All nine Justices looked at the history of the Eighth Amendment’s prohibition against cruel and unusual punishment, written at a time when no one thought there was much wrong with the death penalty for murder, rape, treason, and even some property crimes. But in 1789, when the Eighth Amendment was debated in the First Congress, not only was the death penalty accepted but so were whippings, brandings, and ear croppings. No member of the Furman Court seriously argued that the standard of humane punishment should remain the same, should not evolve as the country matured. In 1910 the Court had said that the understanding of what the Eighth Amendment forbids “is not fastened to the obsolete, but may acquire meaning as public opinion becomes enlightened by a humane justice.” What the justices did debate was whether that moral evolution had yet reached a place where capital punishment was incompatible with the Eighth Amendment, whether the “basic mores of society “ had changed enough to render it so. And they disagreed about the role of the courts and that of the state legislators.

There was surprisingly little difference between the Justices in their views of the death penalty itself, despite their differing legal opinions about the Eighth Amendment. In fact, the conservative bloc in Furman would be considered liberal on the death penalty on today’s Court. Justice Blackmun, a dissenter who voted against finding capital punishment unconstitutional, wrote that he yielded to no one “in the depth of my distaste, antipathy, and, indeed, abhorrence, for the death penalty” which he said “serves no useful purpose that can be demonstrated.” But neither he nor the other dissenting justices thought that the death penalty had reached a place of nearly universal condemnation, that it did not yet offend “the conscience of contemporary society,” was not as yet “unanimously repudiated.” The majority believed otherwise, finding that the Court’s collective distaste for the death penalty reflected the conscience of most Americans.
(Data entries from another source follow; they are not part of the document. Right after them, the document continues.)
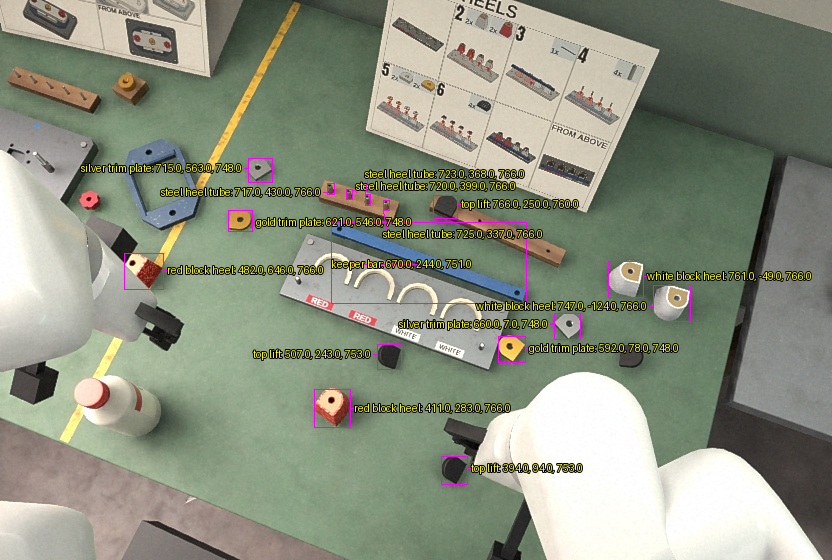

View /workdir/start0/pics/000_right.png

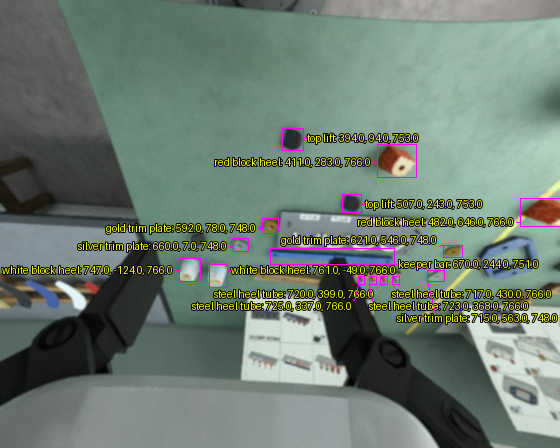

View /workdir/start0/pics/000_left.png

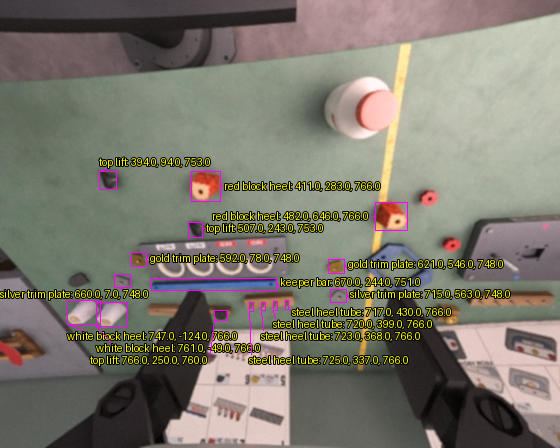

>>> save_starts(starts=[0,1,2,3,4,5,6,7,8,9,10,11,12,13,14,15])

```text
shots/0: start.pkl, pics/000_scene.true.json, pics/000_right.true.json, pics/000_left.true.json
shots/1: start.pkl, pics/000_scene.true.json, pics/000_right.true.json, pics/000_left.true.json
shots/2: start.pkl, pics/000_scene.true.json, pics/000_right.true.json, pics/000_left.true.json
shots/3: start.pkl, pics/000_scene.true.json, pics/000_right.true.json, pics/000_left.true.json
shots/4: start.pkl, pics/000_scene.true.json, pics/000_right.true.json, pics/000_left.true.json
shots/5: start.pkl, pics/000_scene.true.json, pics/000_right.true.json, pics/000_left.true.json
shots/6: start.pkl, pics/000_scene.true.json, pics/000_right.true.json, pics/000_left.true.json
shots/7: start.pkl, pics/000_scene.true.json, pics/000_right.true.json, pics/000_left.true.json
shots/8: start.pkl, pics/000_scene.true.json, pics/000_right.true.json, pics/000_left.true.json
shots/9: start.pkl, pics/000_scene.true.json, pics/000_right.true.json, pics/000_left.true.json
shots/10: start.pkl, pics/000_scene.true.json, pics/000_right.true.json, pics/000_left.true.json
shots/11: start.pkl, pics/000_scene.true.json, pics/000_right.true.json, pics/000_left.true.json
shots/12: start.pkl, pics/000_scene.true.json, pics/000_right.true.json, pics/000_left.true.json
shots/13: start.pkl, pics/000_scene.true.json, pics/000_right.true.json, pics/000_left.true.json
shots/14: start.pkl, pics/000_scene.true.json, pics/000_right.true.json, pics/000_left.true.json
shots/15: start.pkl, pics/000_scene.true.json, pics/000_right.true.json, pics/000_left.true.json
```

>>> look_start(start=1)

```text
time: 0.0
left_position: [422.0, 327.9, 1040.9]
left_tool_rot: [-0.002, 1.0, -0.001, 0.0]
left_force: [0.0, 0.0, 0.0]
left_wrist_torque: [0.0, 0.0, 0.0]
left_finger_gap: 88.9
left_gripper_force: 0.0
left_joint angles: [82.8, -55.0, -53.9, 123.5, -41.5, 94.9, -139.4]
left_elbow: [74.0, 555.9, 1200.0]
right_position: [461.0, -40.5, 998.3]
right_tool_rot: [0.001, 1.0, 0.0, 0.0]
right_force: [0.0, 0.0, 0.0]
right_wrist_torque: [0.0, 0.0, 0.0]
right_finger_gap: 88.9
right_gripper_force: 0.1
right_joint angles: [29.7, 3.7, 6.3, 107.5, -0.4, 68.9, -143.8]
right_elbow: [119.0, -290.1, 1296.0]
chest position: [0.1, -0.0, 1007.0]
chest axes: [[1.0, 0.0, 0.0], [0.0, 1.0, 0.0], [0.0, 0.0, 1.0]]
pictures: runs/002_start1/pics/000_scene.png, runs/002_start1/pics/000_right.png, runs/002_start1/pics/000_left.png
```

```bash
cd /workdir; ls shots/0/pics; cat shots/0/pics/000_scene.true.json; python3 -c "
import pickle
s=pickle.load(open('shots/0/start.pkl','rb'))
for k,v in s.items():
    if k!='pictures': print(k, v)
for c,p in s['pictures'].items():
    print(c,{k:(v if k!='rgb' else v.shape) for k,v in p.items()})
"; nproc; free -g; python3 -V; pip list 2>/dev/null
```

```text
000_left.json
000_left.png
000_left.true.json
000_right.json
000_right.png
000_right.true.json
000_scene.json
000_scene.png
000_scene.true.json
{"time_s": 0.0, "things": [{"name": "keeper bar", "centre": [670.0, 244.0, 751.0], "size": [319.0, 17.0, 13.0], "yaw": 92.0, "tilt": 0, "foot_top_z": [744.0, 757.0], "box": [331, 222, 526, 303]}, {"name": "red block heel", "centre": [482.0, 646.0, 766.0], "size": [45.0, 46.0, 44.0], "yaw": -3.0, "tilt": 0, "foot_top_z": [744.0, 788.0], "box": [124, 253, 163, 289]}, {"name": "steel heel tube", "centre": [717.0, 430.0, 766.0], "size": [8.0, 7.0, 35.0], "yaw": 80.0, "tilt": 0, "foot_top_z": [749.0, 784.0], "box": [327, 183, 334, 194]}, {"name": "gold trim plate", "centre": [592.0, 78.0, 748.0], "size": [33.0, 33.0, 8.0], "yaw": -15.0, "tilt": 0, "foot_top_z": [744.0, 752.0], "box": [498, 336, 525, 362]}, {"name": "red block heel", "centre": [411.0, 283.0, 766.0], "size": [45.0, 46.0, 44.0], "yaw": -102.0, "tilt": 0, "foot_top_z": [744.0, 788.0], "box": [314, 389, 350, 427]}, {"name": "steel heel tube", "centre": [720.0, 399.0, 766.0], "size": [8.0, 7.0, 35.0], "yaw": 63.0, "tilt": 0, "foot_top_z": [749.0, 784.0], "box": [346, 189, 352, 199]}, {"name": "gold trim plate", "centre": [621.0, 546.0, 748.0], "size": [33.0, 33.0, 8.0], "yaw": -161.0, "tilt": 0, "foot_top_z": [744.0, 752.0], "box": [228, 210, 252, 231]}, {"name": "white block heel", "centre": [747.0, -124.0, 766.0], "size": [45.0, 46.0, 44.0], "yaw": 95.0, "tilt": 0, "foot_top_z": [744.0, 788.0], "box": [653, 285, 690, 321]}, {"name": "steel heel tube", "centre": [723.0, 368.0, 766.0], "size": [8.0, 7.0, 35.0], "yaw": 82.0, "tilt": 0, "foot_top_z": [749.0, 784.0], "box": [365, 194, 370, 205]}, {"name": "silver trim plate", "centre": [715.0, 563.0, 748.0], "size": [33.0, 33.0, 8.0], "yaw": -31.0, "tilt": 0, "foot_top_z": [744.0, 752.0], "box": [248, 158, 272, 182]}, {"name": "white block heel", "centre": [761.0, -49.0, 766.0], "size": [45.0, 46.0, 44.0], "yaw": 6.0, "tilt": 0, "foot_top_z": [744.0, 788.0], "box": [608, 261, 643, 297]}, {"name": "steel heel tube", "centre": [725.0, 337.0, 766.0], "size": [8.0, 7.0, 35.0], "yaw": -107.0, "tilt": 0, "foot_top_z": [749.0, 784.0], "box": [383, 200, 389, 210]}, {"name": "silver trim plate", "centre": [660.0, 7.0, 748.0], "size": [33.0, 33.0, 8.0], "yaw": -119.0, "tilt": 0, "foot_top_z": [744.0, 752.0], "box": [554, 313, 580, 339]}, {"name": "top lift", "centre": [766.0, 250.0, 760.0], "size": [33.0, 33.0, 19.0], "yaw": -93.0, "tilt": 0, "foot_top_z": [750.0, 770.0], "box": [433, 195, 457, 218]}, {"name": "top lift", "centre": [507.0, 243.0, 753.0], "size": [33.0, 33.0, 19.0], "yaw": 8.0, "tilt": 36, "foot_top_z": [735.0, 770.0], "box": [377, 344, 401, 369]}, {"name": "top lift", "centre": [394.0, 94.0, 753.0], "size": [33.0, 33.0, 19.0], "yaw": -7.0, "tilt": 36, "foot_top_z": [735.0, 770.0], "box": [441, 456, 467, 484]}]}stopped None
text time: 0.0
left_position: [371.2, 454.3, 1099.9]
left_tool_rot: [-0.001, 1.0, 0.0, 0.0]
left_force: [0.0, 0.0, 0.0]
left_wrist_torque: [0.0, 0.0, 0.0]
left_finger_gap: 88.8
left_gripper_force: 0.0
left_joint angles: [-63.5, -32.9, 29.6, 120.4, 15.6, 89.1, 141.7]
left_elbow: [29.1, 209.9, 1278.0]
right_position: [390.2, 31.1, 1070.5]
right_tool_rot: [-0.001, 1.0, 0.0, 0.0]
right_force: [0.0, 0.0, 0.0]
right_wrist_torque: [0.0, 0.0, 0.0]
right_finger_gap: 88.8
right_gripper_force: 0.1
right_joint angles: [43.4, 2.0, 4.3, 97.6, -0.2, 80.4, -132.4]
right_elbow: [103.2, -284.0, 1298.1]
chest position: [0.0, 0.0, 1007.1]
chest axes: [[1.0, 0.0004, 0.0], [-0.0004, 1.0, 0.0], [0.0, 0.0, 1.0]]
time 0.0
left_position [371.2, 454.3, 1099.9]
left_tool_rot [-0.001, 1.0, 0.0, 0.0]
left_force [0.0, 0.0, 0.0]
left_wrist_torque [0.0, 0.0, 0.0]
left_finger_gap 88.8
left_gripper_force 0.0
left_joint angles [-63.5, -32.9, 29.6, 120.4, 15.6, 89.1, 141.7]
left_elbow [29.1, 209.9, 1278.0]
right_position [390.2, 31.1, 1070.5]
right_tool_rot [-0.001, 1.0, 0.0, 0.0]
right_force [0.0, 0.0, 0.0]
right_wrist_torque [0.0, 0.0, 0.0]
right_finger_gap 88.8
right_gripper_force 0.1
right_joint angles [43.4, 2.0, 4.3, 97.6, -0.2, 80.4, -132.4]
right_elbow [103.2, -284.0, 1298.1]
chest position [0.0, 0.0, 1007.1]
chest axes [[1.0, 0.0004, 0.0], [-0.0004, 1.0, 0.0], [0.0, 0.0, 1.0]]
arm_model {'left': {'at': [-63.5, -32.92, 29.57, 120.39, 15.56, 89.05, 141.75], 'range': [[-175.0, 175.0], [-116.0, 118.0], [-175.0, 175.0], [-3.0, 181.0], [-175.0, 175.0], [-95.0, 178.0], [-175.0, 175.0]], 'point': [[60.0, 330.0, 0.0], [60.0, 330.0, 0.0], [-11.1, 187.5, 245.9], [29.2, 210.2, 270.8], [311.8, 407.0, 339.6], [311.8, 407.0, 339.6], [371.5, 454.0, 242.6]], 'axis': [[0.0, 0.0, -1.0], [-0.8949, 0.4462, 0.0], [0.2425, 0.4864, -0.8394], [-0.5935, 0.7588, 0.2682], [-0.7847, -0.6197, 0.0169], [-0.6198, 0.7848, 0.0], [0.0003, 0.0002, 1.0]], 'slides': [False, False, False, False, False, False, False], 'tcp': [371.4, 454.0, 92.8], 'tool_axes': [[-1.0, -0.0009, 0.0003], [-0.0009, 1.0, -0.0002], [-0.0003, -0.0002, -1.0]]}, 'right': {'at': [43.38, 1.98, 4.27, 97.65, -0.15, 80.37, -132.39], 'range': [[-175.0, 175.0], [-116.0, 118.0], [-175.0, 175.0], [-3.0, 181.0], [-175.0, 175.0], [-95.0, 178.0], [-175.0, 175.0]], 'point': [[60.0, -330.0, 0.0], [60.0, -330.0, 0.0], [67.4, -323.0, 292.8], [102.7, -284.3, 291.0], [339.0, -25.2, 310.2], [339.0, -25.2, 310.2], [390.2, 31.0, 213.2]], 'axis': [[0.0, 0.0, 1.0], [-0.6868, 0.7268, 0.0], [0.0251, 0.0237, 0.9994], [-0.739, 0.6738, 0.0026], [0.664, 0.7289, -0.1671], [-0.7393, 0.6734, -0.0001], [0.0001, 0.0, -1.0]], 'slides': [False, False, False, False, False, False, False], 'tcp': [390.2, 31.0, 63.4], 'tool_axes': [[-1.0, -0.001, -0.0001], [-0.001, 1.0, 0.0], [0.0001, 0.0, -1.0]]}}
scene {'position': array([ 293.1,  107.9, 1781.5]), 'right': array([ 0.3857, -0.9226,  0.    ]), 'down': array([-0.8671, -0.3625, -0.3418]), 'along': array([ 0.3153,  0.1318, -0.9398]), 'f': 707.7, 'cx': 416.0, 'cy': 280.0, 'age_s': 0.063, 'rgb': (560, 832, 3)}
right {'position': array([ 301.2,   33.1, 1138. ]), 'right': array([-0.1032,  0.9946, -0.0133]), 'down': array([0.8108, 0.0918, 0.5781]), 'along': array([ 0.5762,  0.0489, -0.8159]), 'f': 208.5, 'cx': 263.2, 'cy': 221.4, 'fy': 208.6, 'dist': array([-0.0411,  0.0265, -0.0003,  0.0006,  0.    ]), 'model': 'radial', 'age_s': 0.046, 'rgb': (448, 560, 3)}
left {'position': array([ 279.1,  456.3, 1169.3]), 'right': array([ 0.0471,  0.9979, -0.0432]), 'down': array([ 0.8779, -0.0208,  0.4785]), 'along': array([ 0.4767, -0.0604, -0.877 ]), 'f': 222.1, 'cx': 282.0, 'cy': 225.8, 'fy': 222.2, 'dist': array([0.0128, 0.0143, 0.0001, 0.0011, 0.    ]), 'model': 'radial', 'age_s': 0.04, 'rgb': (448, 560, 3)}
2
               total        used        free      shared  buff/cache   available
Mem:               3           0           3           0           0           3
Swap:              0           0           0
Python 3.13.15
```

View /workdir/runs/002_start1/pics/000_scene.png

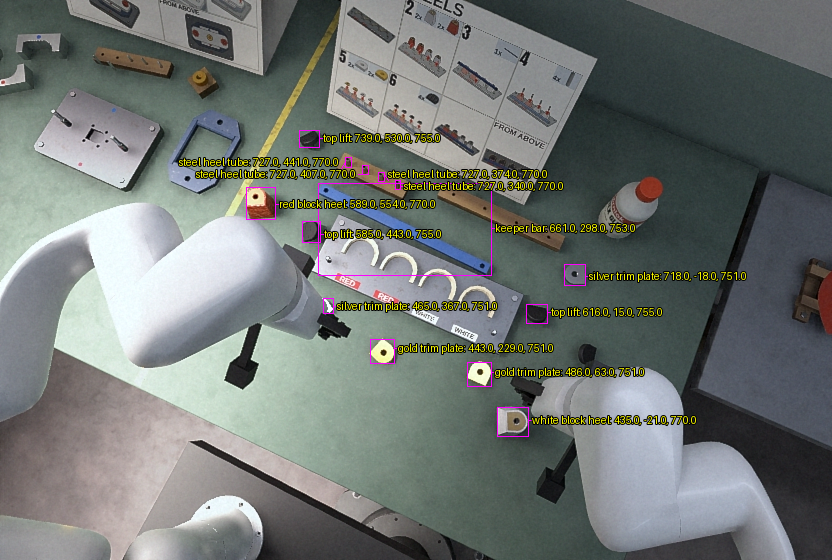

Forty years ago, many people who celebrated this day thought that the era of capital punishment in the United States had come to an end. Would that it were so. Instead it turned out to be a temporary reprieve: four short years later, in Gregg v. Georgia, the Court allowed capital trials to resume. And where has that gotten us? The imposition of the death penalty is still arbitrary, still targets the poor and people of color, still condemns the innocent. The mentally ill are still at risk (William Henry Furman was African-American, mentally retarded, and psychotic, with some sort of seizure disorder; he was so mentally ill he was initially judged incompetent to stand trial, as he was incapable of cooperating with his lawyer.) The death penalty still costs more than a sentence of life in prison, and will always be irrevocable.

Recent repeals of capital punishment – five states in five years – are among the reasons to believe that the country is catching up to most of the rest of the world in its “moral repugnance” for this barbaric penalty. But our courts seem far from the “humane justice” that might help enlighten us. For now, and for as long as we have the death penalty, the U.S. remains “fastened to the obsolete.”